Mell has some good lines on this page. I also like how absurdly Chuck Jones the background conflict gets. I was obviously thinking of the climax of "The Rabbit of Seville." (Side note: when I got married, I used The Barber of Seville as my wedding march as a tribute to that cartoon.)

Dave is really getting subjected to nonstop indignities lately, isn't he? In the daily strips he's a rotting head abandoned on a bus, and here he gets his ass stuck in a porthole. Poor Dave.

This page is taller than the other pages; I added a row of panels. This is the kind of thing you can only do in the wonderful infinite-canvas world of the Web. It's also one of many reasons the Victorian story would be hard to transfer to print. I really should've thought about the bottom line.

Leon Arnott (l) says: Really, the lack of visible walls or ceilings makes it painfully obvious that this is actually set on some kind of theatre stage instead of a fifteen-foot bathysphere.

Requiesat in pace, H. L.
So It Begins (soitbegins) says:

The bottom line is that the bottom line can be tweaked from the normal bottom line.



Ed Gedeon (eddurd) says:

Well, since you mentioned Chuck Jones, I might as well confess that when I read these strips, my twisted little mind animates them in the style of Fleischer Studios.  Which is still about 40 years out of date, but whachagonnado?

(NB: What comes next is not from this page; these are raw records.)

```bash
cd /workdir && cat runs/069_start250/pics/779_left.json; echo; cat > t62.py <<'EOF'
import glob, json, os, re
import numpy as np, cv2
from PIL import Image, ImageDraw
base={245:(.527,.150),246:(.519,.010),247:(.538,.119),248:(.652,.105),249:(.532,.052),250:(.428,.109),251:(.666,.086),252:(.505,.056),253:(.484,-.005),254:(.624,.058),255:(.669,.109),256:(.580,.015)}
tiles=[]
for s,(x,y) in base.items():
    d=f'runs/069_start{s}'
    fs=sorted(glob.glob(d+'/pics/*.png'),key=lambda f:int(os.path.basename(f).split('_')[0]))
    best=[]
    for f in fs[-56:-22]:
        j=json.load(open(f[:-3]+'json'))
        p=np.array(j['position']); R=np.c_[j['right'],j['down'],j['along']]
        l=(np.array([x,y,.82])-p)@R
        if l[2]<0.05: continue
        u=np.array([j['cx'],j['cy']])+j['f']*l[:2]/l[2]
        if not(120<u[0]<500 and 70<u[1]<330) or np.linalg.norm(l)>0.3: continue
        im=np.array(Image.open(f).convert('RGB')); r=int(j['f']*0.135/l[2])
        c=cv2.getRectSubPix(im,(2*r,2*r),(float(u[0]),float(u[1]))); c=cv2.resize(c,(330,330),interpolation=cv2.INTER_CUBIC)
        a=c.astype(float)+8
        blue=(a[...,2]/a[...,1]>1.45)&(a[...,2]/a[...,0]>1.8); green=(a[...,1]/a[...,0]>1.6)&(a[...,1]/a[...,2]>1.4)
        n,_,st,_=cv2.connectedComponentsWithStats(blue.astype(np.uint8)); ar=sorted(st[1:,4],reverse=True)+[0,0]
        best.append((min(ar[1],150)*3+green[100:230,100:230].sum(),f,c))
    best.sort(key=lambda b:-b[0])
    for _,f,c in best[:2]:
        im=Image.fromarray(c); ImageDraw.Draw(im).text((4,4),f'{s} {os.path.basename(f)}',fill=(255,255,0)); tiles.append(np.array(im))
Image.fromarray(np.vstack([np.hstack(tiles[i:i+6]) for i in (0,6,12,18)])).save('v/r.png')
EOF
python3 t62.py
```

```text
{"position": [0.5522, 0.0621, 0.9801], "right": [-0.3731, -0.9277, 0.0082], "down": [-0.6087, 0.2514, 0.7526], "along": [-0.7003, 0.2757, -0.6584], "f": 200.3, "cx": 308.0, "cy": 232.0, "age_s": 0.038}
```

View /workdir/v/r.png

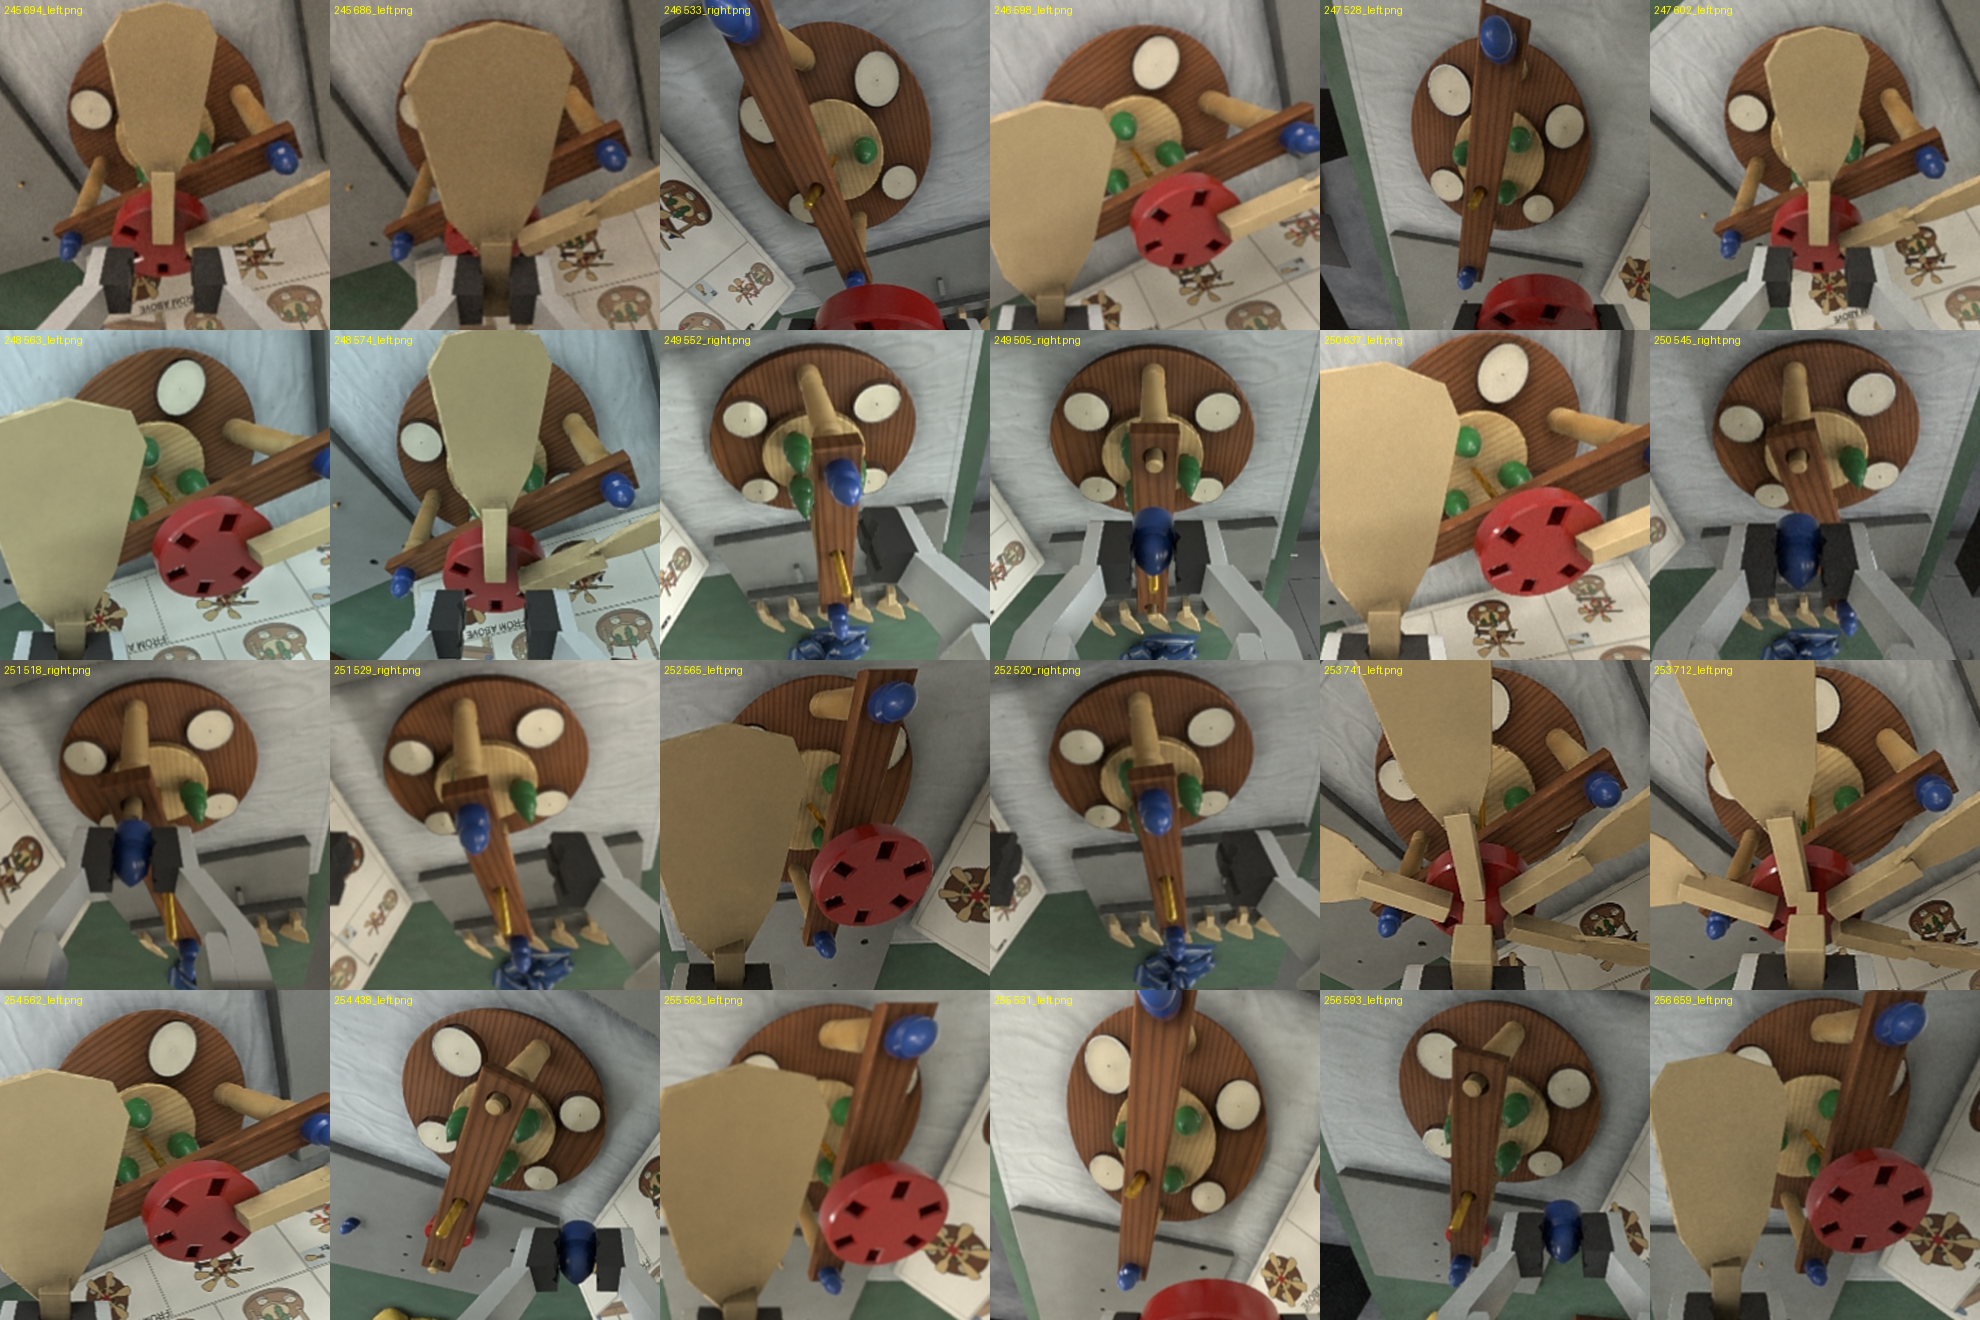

Dan Knapp (dankna) says: "Bottom line" -- that was horrible!
Jeremy Berg (pisceneanteater) says:

I thought Mell had to leave her mounted cannon behind?  Or did she just have to leave the big mounted cannon behind?

Also- Mell's lines in panels 3 and 4, and Helen's "Oh.  I would have," complete with perfect accompanying facial expression? Classic. 


Aaron Shades (prof_tinker) says:

I always imagine them as a sort of cross between chuck jones and the really good old Felix the cat cartoons. All scritchied up and everything. With an old Vaudville piano backround.

By the way: Best Wedding March EVER. Can I steal the Idea?  

'Keiya' (keiya) says:

Break it into two pages and ad cheesy knock-off victorian ads.

Nick Alcock (nix) says: Keiya, exactly. See Neil Gaiman's _A Study in Emerald_ for the sorts of adverts that might do (although most of those ads are foreshadowing).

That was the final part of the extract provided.